Magical Thinking or Purposeful Ignorance?

Many progressive thinkers have decried the long-term unsustainability of radical free-market capitalism for years.  During the boom years under Clinton and Bush II, we paid these complainers little mind.  Maybe we really could leave history behind, maybe we could really have perpetual growth in stock values, maybe recessions really were historical artifacts.  The magic is long gone, but you would never know it by what virtually all Republican presidential candidates are promising to do.  That is, more of the same brilliance that got us into this mess.  That’s right, keep on digging the hole.

With the Wall Street protests – and supporting demonstrations nationwide – showing no sign of ebbing, I hope more people start paying attention to what has been true all along – endless tax cuts and deregulation not only won’t lead to prosperity for all, they threaten the very fiber of American democracy.  But don’t listen to me – listen to these thinkers.

First link – former Labor Secretary quickly and concisely debunks seven hunks of corporatist baloney.  Second – The Commonweal Institute’s Dave Johnson shreds these five free-market myths: Business does everything better than government; Rich people are “job creators”; Government and taxes take money out of the economy; Regulations Kill Jobs; “Protectionism” hurts the economy.  Third link – Nobel economist Paul Krugman lampoons popular (purposefully ignorant) explanations for the current economic crisis. Krugman is right on when he calls the current situation both funny and terrifying.





Now for a look at how we got into this mess and some ideas on how to move on.  Alan Greenspan remains today’s face of radical free-market theory.  But it all really got started with Milton Friedman.  Too bad Uncle Miltie did not live long enough to see the devastation his ideology wrought.  At least Greenspan had to tell the world he was wrong about regulation of the financial markets being unnecessary.  Next, Matt Taibbi suggests some concrete demands for change that  the Wall Street protestors should consider.  And finally, Joshua Holland interviews economist Dean Baker, whose books explain how the massive and accelerating concentration of wealth and income at the very top in America over the past 30 years is not a ‘free-market’ accident. Baker also has some well-conceived ideas on how to make the economy help the 99 percent of the public.





Finally, a few looks at  the continuing Wall Street protests.  First, a video of a mini-debate involving Chris Hedges.  Watch as he stands his ground, defending the protests, while masterfully declining to get involved in name-calling and mud-slinging.  A fine example for us all.  Next, Reverend Billy, of the church of Stop Shopping, had some choice words of inspiration for the crowds.  The last link is particularly interesting.  It is part of a collection of CNN ireports – citizen journalism.  Since I heard John Fogerty wail ‘Fortunate Son’ back in 1969, I have been partial to protest songs.  The link takes you to a collection of photos with a new protest song for backing.  And it’s only part of a collection of citizen reports from all over.
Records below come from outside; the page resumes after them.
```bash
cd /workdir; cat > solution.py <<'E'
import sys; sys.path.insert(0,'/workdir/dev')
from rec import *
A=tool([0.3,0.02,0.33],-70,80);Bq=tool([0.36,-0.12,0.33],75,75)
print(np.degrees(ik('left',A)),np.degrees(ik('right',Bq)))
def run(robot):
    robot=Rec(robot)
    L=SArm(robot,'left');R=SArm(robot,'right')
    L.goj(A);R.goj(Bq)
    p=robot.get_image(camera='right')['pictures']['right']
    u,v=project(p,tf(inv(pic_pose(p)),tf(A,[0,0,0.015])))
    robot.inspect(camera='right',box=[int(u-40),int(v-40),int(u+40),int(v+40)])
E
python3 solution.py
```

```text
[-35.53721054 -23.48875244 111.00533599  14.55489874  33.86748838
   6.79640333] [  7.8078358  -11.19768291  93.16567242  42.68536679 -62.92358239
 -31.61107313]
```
Cuts-Only Government ‘Solutions’: the Payoff

Three stories on the kind of America we are in danger of building if we stay in the ‘starve the government’ mode.  First – would you believe decriminalizing domestic violence because it is too costly to prosecute?  In Kansas, anything is possible.  Next, Amtrak is in deeper trouble – just when more people are riding, and the nation needs more efficient transport.  And finally – right here in Minnesota, our entire Washington County library system is likely to be closed Sundays and Mondays beginning in a few months.  Who needs educated citizens anyway?  If they are too educated, they think for themselves and are immune to corporatist propaganda?  We can’t have that!





‘We Don’t Need no Stinkin’ Science’

Science Friday featured an interview with Shawn Otto, whose new book lays out a case that our neglect of and hostility toward science threatens our democracy.  He tells it like it is  – the modern Republican Party has pretty much become the party of anti-science.  This is the purest and most insidious form of purposeful ignorance.  And note – we are in danger of handing control of the entire government over to these (pretend-to) know-nothings.  I love Otto’s title:  Fool Me Twice. Brings back fond memories of presidential gaffes past, see?.  Additional link provide more depth on this important topic.




Weird Weather – Get the Big Picture

Until just a few days ago, it was ‘unusually warm’ for an extended period here in Minnesota.  Everyone marvels at the pleasant weather, and, really, what is not to like?  In other parts of the world, we see record droughts, and right now, epic floods in Thailand.  And the usual denials prevail – you can’t attribute any single weather phenomenon to manmade climate change, etc. But weather around the world has been increasingly weird, extreme events are more and more common, and a huge share are consistent with predictions about how manmade climate change will progress.  First link – a useful chart with explanations ,published by the Environmental Defense Fund, showing how extreme weather phenomena are all related.  Also note when the warmest decades on record have occurred.  Second link – one of the most useful and authoritative sites on climate change.  A main contributor, Gavin Schmidt, made a presentation at the University of Minnesota last week that I, sadly, had to miss.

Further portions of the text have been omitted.